Analysts say landlords, who typically borrowed during times of lower interest rates, are holding on to properties rather than selling them – which would crystallize any losses – even if they have to inject more equity when refinancing at higher interest rates. Some older office spaces will also need expensive upgrades to meet stricter environmental standards that will come into effect in 2030.
Some believe that the office real estate market has changed permanently as technology enables a shift to hybrid working. Mark Dixon, the founder and CEO of International Workplace Group (IWG), a co-working group that owns the Regus and Spaces brands, said he plans to open 100 to 120 new flexible workspaces next year.

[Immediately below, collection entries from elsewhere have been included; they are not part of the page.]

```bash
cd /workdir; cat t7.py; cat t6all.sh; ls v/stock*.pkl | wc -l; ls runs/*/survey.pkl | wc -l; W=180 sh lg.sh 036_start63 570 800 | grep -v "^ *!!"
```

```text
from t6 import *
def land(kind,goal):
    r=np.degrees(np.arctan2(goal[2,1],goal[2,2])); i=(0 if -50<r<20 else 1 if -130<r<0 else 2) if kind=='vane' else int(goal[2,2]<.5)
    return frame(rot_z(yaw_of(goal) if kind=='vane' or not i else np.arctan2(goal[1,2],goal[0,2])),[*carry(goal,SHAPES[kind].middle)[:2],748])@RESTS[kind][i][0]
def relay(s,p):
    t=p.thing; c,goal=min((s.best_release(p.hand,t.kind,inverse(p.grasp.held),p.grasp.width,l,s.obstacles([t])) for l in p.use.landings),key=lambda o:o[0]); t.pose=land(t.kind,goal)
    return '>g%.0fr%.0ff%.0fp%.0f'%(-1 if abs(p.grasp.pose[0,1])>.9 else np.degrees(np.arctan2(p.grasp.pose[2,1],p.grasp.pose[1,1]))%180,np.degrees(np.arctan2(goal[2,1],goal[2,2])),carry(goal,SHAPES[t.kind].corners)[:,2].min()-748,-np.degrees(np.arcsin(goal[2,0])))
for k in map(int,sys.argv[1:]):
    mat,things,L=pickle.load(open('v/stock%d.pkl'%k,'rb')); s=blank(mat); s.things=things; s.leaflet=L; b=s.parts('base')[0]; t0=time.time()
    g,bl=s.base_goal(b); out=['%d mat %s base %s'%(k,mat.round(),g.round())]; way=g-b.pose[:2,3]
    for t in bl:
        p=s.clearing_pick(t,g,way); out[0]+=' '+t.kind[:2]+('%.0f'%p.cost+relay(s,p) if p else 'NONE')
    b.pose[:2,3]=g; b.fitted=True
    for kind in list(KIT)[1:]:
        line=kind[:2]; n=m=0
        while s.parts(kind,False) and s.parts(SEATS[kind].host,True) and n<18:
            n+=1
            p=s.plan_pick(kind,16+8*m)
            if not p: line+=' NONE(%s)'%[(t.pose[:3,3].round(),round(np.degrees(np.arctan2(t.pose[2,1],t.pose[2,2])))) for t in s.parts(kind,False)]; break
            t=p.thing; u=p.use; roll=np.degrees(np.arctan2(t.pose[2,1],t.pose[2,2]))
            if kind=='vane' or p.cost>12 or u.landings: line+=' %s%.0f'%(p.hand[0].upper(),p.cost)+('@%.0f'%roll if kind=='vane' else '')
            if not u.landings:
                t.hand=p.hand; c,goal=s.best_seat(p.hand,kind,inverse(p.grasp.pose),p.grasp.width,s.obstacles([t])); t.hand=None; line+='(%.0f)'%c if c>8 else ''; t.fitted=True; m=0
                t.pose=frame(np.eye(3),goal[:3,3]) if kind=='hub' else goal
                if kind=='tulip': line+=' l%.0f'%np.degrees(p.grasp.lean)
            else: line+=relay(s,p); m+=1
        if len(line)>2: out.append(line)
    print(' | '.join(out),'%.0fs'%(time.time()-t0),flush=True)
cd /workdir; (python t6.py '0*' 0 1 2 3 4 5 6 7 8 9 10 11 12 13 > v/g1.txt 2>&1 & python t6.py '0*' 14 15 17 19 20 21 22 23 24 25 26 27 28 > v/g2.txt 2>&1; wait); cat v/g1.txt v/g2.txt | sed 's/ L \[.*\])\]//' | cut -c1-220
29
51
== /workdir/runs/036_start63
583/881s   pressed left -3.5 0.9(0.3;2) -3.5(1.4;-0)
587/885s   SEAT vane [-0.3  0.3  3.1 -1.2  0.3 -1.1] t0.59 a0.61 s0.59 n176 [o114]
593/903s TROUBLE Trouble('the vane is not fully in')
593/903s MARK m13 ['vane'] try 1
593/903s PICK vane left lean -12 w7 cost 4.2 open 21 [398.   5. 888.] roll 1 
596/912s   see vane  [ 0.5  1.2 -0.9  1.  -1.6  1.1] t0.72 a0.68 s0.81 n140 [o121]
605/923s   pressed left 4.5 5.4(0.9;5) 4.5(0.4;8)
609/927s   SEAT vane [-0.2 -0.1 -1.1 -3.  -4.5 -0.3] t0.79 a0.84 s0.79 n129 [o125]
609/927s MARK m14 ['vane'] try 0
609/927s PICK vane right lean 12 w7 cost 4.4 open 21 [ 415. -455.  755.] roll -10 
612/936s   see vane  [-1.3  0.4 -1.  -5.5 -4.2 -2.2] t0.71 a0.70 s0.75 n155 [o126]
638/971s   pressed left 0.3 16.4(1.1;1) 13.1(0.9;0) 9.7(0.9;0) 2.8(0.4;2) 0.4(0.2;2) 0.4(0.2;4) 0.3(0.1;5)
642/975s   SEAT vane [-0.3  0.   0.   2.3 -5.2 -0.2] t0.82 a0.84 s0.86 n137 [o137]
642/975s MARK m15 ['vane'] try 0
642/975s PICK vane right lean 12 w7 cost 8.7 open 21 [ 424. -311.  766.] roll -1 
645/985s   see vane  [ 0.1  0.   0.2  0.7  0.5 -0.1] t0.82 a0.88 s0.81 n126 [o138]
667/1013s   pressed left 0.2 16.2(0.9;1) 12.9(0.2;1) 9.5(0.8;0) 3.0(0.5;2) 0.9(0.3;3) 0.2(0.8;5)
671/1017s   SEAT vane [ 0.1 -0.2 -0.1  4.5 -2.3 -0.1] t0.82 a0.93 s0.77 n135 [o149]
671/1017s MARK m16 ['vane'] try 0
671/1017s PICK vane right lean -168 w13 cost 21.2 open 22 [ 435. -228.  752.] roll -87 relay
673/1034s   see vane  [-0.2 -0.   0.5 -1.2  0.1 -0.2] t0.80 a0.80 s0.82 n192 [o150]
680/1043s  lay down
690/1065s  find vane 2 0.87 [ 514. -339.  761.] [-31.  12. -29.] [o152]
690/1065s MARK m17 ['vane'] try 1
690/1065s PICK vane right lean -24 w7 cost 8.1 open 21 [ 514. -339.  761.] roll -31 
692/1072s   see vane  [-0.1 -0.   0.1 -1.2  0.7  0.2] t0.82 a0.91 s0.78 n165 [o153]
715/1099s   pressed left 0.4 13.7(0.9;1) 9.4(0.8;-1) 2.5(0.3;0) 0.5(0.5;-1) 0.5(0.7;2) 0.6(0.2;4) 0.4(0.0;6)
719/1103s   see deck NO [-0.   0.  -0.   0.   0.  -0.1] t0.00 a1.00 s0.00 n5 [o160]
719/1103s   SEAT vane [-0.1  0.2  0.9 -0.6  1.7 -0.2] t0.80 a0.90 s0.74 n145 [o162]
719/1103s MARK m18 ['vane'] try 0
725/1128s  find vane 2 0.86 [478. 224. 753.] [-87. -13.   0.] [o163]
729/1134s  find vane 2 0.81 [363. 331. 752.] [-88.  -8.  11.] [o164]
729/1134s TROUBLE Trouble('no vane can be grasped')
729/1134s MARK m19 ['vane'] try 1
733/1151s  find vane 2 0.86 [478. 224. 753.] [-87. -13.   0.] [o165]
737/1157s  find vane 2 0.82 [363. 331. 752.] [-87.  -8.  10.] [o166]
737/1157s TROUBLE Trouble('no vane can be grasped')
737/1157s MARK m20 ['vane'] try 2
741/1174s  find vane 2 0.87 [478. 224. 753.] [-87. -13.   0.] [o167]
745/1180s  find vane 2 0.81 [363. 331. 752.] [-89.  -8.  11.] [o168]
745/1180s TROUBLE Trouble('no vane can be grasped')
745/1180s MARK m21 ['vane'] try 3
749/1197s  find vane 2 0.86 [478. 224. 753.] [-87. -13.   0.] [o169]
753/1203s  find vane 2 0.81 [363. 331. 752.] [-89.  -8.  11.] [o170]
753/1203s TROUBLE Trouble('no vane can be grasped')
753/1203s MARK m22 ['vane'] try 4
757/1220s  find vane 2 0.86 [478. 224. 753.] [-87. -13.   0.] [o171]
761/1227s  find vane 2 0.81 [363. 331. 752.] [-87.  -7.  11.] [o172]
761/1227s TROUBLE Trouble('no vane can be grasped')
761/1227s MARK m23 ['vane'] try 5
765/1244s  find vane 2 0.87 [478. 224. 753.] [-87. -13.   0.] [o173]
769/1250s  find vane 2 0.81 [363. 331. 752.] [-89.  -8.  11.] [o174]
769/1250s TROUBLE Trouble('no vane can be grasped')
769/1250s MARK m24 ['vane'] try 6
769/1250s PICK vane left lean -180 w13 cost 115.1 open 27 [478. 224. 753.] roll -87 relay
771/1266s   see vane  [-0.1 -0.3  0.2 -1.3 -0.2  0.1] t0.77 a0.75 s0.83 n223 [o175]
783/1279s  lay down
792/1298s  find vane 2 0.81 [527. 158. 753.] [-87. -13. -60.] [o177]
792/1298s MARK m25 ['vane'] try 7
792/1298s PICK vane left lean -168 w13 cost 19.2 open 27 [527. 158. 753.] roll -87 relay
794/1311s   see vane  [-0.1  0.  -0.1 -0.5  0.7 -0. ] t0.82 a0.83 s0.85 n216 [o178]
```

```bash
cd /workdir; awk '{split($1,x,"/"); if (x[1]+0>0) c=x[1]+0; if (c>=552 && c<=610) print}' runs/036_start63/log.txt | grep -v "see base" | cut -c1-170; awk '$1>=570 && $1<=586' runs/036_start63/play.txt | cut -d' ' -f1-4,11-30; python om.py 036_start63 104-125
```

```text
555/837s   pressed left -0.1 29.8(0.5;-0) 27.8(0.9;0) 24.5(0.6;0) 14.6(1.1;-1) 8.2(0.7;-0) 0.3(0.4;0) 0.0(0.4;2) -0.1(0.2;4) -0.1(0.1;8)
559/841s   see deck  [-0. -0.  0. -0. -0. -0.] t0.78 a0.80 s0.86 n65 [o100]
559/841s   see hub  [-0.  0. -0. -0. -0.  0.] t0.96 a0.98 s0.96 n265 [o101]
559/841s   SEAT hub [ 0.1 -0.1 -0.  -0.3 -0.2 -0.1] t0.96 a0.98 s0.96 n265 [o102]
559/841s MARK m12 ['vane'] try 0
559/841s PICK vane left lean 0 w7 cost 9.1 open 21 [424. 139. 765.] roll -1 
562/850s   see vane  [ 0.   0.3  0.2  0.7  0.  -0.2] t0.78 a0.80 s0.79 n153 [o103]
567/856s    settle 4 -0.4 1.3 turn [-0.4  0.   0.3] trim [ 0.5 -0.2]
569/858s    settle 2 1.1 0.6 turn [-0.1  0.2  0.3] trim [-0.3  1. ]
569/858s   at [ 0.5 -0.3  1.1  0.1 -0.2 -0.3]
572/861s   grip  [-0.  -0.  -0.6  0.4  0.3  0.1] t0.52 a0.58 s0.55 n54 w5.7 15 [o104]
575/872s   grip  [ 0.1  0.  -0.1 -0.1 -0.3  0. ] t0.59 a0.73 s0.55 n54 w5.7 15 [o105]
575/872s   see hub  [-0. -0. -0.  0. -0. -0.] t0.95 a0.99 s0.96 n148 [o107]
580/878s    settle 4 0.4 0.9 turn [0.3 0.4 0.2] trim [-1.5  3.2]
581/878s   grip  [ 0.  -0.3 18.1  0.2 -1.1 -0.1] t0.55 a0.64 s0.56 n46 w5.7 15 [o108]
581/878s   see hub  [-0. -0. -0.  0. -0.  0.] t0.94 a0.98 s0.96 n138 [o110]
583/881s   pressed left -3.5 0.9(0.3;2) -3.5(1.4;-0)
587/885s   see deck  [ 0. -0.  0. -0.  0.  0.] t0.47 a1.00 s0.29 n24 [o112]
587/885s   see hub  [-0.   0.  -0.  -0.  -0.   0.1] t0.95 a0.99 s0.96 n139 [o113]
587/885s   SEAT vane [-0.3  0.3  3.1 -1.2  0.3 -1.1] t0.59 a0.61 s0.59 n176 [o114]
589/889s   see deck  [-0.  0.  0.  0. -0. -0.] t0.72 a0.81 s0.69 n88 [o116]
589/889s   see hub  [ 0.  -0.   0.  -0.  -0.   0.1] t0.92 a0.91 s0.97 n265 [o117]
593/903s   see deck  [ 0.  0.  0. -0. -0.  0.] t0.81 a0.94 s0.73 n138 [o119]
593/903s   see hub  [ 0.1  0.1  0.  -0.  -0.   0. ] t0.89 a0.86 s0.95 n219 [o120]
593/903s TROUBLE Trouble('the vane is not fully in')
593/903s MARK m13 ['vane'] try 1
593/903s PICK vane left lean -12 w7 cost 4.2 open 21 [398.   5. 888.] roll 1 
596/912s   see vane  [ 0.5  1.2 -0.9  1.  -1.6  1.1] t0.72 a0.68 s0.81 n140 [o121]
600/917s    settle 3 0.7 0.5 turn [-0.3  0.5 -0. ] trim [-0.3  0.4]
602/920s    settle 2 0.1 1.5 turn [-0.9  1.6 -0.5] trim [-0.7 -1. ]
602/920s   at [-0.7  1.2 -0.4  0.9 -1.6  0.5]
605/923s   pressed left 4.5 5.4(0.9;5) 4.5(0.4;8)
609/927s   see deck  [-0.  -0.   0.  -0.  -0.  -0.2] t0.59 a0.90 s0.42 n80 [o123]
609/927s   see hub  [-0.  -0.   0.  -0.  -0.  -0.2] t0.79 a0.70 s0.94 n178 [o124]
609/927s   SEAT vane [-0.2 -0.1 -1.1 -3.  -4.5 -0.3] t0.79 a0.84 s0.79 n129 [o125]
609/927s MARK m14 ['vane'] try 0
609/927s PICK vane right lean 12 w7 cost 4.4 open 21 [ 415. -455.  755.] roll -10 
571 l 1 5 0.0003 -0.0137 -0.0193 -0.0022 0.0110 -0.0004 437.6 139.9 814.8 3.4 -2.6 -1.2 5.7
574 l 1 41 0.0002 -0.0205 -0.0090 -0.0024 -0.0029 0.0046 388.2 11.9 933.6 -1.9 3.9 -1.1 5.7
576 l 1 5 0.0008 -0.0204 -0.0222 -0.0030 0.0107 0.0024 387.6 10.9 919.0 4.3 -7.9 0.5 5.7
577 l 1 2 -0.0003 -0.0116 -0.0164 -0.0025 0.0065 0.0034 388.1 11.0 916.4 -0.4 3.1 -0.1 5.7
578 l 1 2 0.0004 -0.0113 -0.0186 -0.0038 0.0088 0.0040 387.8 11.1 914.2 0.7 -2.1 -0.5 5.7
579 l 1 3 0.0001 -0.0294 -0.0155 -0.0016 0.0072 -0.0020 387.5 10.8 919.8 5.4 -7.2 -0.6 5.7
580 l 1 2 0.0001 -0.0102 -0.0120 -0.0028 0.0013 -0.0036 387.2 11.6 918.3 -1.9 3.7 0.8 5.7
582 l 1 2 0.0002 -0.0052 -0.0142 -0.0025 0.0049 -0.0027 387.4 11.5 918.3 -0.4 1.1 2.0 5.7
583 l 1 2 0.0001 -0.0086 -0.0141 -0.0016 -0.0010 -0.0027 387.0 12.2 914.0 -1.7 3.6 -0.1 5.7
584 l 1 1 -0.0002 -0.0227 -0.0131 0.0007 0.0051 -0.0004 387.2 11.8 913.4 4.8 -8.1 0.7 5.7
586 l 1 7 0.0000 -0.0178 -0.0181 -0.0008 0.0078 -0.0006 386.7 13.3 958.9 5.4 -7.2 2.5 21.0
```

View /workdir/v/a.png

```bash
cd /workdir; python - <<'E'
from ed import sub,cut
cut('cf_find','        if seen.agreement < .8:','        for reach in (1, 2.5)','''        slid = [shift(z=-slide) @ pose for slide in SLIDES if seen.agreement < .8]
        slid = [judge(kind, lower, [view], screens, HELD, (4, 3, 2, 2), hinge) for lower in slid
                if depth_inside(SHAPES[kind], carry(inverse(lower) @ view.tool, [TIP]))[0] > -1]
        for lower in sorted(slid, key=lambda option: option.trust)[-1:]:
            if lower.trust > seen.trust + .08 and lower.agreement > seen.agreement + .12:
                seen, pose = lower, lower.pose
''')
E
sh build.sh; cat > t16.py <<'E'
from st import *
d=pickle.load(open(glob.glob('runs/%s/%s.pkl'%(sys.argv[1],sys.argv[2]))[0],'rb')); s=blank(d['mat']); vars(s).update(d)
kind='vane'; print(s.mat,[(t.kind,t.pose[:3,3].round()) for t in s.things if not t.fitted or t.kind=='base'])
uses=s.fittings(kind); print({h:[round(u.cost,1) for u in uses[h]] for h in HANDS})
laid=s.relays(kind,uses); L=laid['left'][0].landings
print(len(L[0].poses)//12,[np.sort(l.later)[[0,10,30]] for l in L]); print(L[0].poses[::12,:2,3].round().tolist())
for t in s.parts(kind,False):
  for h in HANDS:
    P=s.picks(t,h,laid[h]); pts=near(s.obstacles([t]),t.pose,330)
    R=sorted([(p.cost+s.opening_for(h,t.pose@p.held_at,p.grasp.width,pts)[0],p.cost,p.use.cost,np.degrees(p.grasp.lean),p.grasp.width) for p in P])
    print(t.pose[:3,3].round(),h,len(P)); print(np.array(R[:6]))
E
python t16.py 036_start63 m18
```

But others believe the increase in back-to-work mandates means office values may be at an inflection point. A new survey from consultancy KPMG shows that 83% of UK CEOs believe there will be a return to pre-pandemic ways of working within three years, up from 64% in 2023. Just over 80% say they will who come to work are likely to reward. to the office, up significantly from 56% in 2023.
But real estate groups don’t just wait and hope. Canary Wharf has converted some of its office space to mixed and residential uses – more than 3,500 people now live in the area – and is attracting tenants from the life sciences and education sectors, not just financial services firms.
As mentioned, the demand for top-quality office space is reliable. CoStar recorded record rental prices for several recently completed buildings around London’s Elizabeth Line stations at Bond Street and Farringdon.
Du Sautoy says developers are adding rooftop terraces, event spaces and collaboration spaces to help employers attract workers back to the office.
“There may be an extra push for four days,” he says. “I don’t think we’ll go back to five days. If a company is willing to accept an office that is understaffed one day a week, that will not impact their real estate decisions.”